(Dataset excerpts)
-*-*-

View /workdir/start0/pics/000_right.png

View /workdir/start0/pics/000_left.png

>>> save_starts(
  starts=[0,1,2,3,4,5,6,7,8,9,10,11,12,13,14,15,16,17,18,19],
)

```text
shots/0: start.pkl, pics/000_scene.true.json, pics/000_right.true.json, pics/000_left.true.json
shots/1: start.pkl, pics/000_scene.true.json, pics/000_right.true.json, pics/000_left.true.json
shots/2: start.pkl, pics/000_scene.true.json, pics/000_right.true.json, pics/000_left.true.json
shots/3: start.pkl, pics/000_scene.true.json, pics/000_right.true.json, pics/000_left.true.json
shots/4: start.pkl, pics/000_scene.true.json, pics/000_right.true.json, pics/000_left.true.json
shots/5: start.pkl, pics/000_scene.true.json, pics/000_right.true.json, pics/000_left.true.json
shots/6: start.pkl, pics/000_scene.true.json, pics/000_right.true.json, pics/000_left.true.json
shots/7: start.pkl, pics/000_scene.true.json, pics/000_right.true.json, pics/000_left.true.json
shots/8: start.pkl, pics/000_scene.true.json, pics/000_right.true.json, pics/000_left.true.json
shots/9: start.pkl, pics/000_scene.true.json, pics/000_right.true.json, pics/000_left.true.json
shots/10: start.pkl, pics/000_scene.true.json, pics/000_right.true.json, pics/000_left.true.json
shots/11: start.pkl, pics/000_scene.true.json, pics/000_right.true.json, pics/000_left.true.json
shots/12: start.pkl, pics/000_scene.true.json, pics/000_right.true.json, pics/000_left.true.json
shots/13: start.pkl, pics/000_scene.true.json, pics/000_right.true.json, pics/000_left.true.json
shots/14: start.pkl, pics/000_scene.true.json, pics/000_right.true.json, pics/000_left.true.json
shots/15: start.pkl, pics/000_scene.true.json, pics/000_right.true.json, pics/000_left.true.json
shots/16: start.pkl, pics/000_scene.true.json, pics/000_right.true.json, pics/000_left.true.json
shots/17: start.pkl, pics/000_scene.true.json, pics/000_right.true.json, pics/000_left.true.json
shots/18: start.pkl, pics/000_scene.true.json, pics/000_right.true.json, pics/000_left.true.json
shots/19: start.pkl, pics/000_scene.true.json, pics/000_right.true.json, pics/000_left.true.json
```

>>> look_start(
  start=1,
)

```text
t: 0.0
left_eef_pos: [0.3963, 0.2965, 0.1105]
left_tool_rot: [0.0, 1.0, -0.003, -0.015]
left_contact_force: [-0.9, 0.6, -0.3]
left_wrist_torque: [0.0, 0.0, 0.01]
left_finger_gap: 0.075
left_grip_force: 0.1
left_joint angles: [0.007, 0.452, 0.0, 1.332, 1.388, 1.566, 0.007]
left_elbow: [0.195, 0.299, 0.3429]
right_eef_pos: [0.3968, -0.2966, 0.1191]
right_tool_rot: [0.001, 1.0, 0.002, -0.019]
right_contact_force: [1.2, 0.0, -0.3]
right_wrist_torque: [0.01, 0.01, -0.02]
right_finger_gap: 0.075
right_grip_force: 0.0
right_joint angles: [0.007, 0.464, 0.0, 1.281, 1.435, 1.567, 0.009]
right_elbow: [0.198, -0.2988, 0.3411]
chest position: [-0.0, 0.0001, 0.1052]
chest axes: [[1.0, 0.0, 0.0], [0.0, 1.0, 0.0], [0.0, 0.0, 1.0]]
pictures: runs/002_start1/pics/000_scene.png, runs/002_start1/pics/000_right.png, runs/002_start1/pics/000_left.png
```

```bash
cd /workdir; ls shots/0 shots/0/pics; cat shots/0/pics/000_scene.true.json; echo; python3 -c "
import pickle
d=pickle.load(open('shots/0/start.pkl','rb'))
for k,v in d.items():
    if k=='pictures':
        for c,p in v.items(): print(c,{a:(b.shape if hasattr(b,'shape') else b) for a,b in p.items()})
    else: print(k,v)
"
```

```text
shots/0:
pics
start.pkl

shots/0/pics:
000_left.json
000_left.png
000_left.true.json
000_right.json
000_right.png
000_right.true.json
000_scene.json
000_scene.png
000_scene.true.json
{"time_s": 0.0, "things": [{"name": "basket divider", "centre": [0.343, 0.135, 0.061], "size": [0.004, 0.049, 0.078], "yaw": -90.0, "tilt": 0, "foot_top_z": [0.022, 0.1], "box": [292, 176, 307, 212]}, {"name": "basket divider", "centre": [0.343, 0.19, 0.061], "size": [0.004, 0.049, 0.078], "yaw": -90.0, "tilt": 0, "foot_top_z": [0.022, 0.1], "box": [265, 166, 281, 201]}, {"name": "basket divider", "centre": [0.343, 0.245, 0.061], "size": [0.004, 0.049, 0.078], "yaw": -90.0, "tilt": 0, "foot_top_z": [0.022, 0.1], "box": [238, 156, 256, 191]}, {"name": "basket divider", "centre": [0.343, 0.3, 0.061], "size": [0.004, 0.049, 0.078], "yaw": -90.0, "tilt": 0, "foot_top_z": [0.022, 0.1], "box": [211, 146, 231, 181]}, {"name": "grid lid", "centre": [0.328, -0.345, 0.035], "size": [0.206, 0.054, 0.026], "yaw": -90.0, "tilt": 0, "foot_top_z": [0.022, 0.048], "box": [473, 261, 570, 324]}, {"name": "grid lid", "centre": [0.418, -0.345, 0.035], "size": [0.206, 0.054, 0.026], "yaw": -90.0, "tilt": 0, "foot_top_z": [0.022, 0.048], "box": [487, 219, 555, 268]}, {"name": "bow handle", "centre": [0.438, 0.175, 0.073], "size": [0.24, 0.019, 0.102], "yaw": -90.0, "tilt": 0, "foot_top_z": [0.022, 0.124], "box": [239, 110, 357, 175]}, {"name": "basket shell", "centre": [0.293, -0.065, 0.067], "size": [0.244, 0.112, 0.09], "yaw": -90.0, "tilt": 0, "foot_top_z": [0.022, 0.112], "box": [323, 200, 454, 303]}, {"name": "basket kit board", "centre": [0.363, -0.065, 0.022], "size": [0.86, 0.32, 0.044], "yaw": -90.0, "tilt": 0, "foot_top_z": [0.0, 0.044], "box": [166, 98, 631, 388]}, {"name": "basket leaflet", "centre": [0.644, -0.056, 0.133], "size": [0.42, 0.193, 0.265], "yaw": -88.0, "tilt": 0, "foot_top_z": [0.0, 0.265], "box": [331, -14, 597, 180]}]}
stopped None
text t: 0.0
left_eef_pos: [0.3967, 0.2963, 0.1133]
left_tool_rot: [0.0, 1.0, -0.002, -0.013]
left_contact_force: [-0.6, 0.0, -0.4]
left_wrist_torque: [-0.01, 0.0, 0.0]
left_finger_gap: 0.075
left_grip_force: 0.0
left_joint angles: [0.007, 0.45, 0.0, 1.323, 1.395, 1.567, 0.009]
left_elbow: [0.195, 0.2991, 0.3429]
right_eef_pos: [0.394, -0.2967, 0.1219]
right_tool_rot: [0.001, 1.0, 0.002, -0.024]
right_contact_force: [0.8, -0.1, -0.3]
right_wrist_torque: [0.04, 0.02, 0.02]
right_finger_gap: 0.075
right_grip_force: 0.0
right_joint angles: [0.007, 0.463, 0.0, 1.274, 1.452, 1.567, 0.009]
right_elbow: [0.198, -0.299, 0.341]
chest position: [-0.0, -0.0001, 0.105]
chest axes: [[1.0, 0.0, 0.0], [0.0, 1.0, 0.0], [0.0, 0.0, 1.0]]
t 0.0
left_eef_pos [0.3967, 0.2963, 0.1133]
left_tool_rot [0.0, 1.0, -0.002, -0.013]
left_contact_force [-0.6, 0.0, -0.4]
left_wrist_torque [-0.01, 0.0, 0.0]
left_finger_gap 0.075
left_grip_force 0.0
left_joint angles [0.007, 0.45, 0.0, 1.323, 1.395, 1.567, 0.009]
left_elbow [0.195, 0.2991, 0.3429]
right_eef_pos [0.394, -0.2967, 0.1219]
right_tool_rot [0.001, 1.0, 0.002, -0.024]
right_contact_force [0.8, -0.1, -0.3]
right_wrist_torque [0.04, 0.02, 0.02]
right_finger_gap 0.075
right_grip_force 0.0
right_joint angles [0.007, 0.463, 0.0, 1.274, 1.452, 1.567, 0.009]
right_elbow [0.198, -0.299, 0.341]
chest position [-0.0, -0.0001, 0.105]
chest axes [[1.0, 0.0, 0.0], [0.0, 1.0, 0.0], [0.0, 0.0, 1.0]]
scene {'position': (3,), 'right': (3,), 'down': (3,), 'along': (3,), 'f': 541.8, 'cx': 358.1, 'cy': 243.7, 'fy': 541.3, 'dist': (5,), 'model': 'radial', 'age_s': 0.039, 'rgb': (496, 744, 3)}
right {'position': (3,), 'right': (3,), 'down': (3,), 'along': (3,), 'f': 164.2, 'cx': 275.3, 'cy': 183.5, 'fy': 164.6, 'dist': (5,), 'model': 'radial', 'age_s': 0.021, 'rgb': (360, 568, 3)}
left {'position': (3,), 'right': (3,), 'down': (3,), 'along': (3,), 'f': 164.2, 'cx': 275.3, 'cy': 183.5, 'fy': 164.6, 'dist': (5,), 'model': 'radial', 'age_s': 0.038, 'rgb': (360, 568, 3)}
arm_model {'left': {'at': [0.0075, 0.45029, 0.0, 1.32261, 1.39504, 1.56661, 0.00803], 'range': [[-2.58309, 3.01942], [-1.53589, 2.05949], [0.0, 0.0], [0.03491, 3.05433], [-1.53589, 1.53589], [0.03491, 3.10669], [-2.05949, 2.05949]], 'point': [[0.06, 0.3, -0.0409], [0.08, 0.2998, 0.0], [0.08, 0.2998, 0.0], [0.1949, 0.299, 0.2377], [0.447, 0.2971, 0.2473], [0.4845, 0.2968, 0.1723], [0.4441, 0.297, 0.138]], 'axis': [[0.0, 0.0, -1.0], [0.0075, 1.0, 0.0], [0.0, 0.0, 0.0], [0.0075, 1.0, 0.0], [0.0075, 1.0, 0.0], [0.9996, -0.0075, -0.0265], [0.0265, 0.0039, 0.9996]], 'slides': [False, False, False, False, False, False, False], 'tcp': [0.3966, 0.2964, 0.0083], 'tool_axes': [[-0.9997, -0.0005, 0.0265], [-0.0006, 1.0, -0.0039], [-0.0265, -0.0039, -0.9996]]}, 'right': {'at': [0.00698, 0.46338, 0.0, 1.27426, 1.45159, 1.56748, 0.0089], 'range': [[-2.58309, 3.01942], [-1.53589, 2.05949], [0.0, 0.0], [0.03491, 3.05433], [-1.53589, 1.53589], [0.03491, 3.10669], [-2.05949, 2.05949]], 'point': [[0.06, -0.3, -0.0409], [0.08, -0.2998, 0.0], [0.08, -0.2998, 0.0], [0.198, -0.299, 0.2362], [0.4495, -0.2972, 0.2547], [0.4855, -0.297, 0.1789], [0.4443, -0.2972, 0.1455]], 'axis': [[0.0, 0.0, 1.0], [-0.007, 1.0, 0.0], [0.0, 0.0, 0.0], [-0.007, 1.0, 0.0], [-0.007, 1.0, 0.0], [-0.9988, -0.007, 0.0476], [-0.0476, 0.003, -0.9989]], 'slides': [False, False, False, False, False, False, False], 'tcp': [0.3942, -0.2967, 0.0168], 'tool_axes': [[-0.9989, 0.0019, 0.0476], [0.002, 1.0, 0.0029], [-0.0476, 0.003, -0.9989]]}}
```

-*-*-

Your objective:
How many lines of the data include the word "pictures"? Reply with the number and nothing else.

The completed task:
2